So as soon as you plug in Lisa they load USB->serial port drivers for the two ports they believe are on Lisa causing a conflict. The programming of Lisa happens through a different mechanism and does not want the programming interface of Lisa to be taken by the FTDI driver which has already been loaded. For OS X there is a hack we can do that makes it better until we can get vendor and product ids sorted out. It involves modifying the /System/Library/Extensions/FTDIUSBSerialDriver.kext/Contents/Info.plist file. We change it so only the first of the two serial interfaces is loaded. The second is not as it is the programming interface.

The File (edit with a text editor):
/System/Library/Extensions/FTDIUSBSerialDriver.kext/Contents/Info.plist

Here is a diff between a "vanilla OS X" and one that has been modified (Essentially below was removed):
quadzilla:Contents root# diff ~/Info.plist Info.plist
1784,1805d1783
< <key>FT2232C_B</key>
< <dict>
< <key>CFBundleIdentifier</key>
< <string>com.FTDI.driver.FTDIUSBSerialDriver</string>
< <key>ConfigData</key>
< <dict>
< <key>LatencyTimer</key>
< <integer>2</integer>
< </dict>
< <key>IOClass</key>
< <string>FTDIUSBSerialDriver</string>
< <key>IOProviderClass</key>
< <string>IOUSBInterface</string>
< <key>bConfigurationValue</key>
< <integer>1</integer>
< <key>bInterfaceNumber</key>
< <integer>1</integer>
< <key>idProduct</key>
< <integer>24592</integer>
< <key>idVendor</key>
< <integer>1027</integer>
< </dict>
1830,1853d1807
< <key>FT2232H_B</key>
< <dict>
< <key>CFBundleIdentifier</key>
< <string>com.FTDI.driver.FTDIUSBSerialDriver</string>
< <key>ConfigData</key>
< <dict>
< <key>LatencyTimer</key>
< <integer>2</integer>
< </dict>
< <key>IOClass</key>
< <string>FTDIUSBSerialDriver</string>
< <key>IOProviderClass</key>
< <string>IOUSBInterface</string>
< <key>bConfigurationValue</key>
< <integer>1</integer>
< <key>bInterfaceNumber</key>
< <integer>1</integer>
< <key>bcdDevice</key>
< <integer>1792</integer>
< <key>idProduct</key>
< <integer>24592</integer>
< <key>idVendor</key>
< <integer>1027</integer>
< </dict>

Once you have edited the file
- sudo kextunload /System/Library/Extensions/FTDIUSBSerialDriver.kext/
- sudo kextload /System/Library/Extensions/FTDIUSBSerialDriver.kext/
To reload the driver or you can just reboot.
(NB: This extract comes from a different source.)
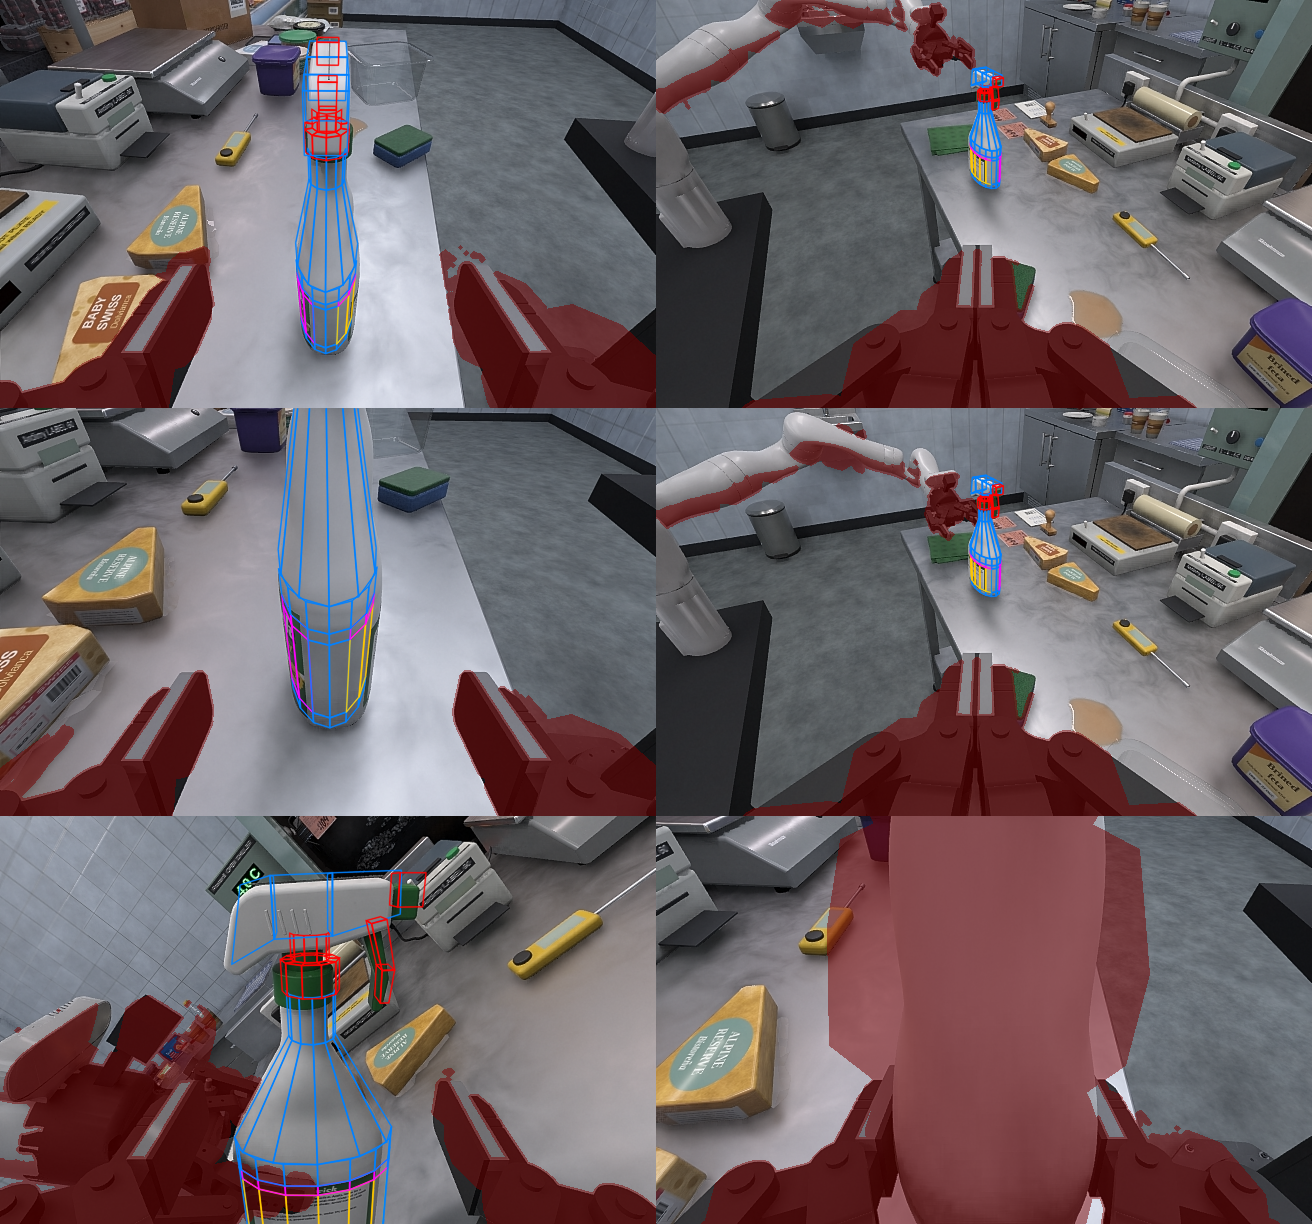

It is expected as Paparazzi moves to supporting more operating systems that unique product and vendor ids will be obtained thus removing the need for this step.

=Installing FlightGear=
FlightGear has been packaged for use on OS X. This package can be downloaded from:
http://macflightgear.sourceforge.net/home/downloads/

There are currently two packages available. The one released March 18, 2010 (2.0.0) installs and runs properly on OS X 10.6. Follow the directions [http://macflightgear.sourceforge.net/home/documents/users-guide/ here] for installation and basic usage. Additional documentation can be found [http://macflightgear.sourceforge.net/home/documents/ here]. The Development Snapshot from August 21, 2010 does not seem as stable (did not work properly when tried on one machine).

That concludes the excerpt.